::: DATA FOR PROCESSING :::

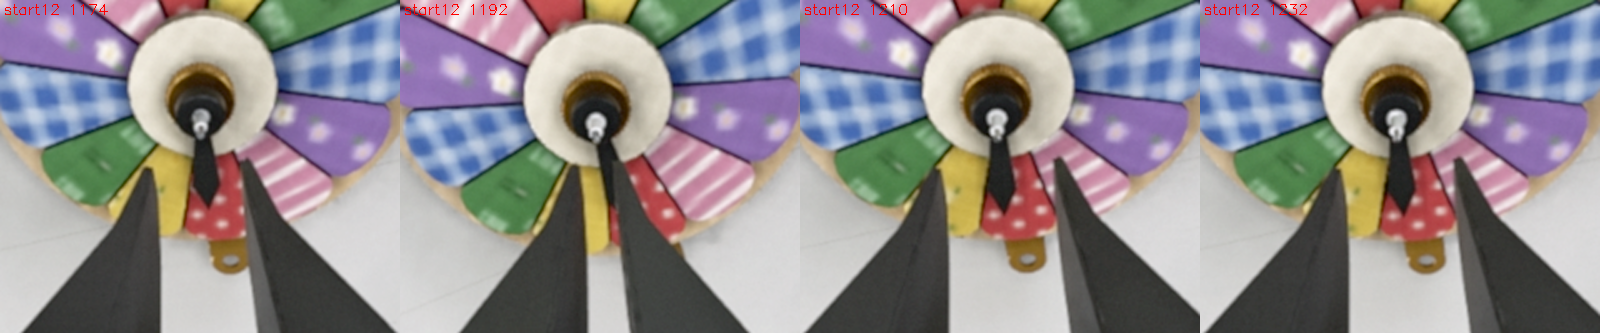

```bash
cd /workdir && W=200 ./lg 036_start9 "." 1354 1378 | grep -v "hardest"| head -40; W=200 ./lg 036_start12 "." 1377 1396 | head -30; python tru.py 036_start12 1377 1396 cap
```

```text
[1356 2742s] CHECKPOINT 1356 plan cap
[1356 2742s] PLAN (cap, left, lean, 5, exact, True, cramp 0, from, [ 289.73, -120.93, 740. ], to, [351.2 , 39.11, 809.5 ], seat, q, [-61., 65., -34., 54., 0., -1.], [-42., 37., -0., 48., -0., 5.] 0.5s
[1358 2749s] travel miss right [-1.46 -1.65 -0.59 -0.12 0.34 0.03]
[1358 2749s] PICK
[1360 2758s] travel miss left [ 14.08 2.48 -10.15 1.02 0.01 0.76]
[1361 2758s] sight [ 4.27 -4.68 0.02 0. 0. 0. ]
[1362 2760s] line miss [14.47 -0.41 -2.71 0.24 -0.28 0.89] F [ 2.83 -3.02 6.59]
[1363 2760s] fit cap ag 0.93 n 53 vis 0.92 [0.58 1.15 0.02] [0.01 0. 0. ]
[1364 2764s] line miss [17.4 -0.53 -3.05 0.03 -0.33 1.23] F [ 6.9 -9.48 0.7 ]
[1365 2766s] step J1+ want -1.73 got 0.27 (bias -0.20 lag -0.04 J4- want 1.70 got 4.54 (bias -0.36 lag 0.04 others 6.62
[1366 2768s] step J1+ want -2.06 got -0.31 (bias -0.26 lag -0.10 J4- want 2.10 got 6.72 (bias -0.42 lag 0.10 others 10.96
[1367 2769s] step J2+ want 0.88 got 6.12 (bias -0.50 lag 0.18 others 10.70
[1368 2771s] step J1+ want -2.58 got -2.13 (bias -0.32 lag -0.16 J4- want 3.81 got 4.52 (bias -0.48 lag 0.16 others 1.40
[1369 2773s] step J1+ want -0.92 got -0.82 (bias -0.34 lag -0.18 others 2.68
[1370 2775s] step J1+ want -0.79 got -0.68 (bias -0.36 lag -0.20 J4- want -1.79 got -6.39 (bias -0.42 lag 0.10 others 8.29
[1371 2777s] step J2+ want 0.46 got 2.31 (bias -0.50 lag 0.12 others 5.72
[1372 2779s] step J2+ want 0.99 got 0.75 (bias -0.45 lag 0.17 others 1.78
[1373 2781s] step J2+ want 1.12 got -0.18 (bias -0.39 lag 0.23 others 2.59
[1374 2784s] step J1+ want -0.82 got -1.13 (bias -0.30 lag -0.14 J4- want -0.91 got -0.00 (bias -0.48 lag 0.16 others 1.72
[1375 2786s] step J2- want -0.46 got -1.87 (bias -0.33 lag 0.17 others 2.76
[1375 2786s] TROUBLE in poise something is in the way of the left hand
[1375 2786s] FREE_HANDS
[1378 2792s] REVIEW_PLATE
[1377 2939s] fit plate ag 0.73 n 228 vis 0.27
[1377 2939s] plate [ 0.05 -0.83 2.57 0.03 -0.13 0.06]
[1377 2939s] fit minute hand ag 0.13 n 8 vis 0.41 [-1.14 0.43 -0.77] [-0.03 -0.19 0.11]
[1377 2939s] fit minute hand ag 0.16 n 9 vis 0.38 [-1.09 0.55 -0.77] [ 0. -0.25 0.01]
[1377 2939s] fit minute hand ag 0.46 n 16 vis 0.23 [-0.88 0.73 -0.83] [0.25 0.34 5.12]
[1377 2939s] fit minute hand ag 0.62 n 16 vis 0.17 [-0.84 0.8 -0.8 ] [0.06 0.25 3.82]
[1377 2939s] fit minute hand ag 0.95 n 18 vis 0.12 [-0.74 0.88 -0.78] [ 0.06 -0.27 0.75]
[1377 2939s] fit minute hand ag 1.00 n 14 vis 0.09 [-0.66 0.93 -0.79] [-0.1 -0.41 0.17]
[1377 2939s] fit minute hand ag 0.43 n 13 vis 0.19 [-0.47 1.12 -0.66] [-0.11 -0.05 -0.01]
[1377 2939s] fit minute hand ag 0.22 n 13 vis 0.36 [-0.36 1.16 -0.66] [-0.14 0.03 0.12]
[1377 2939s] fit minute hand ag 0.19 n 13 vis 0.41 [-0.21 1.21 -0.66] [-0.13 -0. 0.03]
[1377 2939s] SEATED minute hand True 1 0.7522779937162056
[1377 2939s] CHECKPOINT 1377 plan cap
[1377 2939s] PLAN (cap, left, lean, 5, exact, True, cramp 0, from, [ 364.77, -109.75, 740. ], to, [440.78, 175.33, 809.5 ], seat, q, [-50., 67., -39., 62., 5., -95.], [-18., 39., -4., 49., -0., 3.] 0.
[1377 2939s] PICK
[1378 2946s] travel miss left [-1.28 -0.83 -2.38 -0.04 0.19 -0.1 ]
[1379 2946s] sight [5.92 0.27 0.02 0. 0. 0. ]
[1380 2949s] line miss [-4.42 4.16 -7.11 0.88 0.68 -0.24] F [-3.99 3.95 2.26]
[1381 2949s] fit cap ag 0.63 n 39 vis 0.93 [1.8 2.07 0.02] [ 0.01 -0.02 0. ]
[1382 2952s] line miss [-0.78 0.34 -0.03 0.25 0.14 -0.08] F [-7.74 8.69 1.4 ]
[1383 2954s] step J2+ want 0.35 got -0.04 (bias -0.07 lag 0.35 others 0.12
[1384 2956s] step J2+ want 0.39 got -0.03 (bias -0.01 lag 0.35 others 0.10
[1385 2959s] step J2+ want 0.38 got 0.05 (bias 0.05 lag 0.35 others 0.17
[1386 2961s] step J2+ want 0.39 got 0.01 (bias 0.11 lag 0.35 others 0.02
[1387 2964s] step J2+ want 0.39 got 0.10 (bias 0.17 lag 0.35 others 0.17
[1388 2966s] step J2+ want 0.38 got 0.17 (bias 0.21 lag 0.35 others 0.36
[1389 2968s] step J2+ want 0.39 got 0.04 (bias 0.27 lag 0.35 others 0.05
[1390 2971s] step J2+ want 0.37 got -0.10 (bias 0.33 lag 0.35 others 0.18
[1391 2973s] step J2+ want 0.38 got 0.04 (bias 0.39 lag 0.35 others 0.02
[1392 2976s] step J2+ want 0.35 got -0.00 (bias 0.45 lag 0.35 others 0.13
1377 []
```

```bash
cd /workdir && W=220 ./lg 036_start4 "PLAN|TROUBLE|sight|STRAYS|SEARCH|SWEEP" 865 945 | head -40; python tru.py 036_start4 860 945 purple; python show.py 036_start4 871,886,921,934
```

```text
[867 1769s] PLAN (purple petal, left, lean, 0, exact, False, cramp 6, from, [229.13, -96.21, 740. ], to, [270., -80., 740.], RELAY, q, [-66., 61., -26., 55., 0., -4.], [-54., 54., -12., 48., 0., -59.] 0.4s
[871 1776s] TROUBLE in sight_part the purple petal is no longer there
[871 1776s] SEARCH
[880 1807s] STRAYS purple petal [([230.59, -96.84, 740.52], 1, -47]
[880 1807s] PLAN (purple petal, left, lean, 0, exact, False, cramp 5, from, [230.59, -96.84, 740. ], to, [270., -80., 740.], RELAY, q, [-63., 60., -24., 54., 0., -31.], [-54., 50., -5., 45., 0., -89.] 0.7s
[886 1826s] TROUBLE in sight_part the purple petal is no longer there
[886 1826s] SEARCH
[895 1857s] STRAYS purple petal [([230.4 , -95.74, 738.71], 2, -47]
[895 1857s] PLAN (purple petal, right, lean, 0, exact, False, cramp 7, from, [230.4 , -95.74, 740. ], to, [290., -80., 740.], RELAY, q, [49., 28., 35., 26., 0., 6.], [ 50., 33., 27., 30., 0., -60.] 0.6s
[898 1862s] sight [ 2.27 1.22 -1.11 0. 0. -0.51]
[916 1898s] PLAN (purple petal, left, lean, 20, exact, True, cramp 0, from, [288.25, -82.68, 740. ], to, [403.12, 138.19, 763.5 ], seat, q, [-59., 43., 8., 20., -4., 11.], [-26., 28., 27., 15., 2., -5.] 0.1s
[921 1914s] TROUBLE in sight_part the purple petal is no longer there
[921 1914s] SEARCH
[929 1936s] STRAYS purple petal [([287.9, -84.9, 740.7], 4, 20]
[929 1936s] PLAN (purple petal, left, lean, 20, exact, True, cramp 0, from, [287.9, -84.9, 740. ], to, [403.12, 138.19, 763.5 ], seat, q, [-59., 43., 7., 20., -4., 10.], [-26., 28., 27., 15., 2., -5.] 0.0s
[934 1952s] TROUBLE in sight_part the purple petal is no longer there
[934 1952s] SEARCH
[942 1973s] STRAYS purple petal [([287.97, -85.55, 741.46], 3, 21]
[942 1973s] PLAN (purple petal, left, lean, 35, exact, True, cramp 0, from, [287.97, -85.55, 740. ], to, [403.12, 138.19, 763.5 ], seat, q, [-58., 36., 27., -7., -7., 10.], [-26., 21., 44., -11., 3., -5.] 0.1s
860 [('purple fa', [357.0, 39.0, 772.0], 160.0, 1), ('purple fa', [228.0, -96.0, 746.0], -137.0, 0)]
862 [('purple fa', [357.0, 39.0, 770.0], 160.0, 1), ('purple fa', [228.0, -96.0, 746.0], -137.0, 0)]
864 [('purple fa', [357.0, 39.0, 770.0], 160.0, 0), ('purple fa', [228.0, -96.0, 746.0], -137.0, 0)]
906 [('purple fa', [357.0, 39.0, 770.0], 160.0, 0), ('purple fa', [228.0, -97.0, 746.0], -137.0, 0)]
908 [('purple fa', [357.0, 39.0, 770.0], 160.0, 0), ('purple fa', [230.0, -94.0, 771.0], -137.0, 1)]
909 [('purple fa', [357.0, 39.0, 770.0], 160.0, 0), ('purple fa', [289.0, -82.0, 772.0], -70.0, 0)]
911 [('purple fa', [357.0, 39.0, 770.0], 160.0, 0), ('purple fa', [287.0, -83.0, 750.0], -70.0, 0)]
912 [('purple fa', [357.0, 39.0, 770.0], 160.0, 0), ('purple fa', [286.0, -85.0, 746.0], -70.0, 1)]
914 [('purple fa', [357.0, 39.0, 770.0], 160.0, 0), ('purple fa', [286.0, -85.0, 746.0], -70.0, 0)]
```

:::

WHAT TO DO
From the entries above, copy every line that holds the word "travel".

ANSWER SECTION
[1358 2749s] travel miss right [-1.46 -1.65 -0.59 -0.12 0.34 0.03]
[1360 2758s] travel miss left [ 14.08 2.48 -10.15 1.02 0.01 0.76]
[1378 2946s] travel miss left [-1.28 -0.83 -2.38 -0.04 0.19 -0.1 ]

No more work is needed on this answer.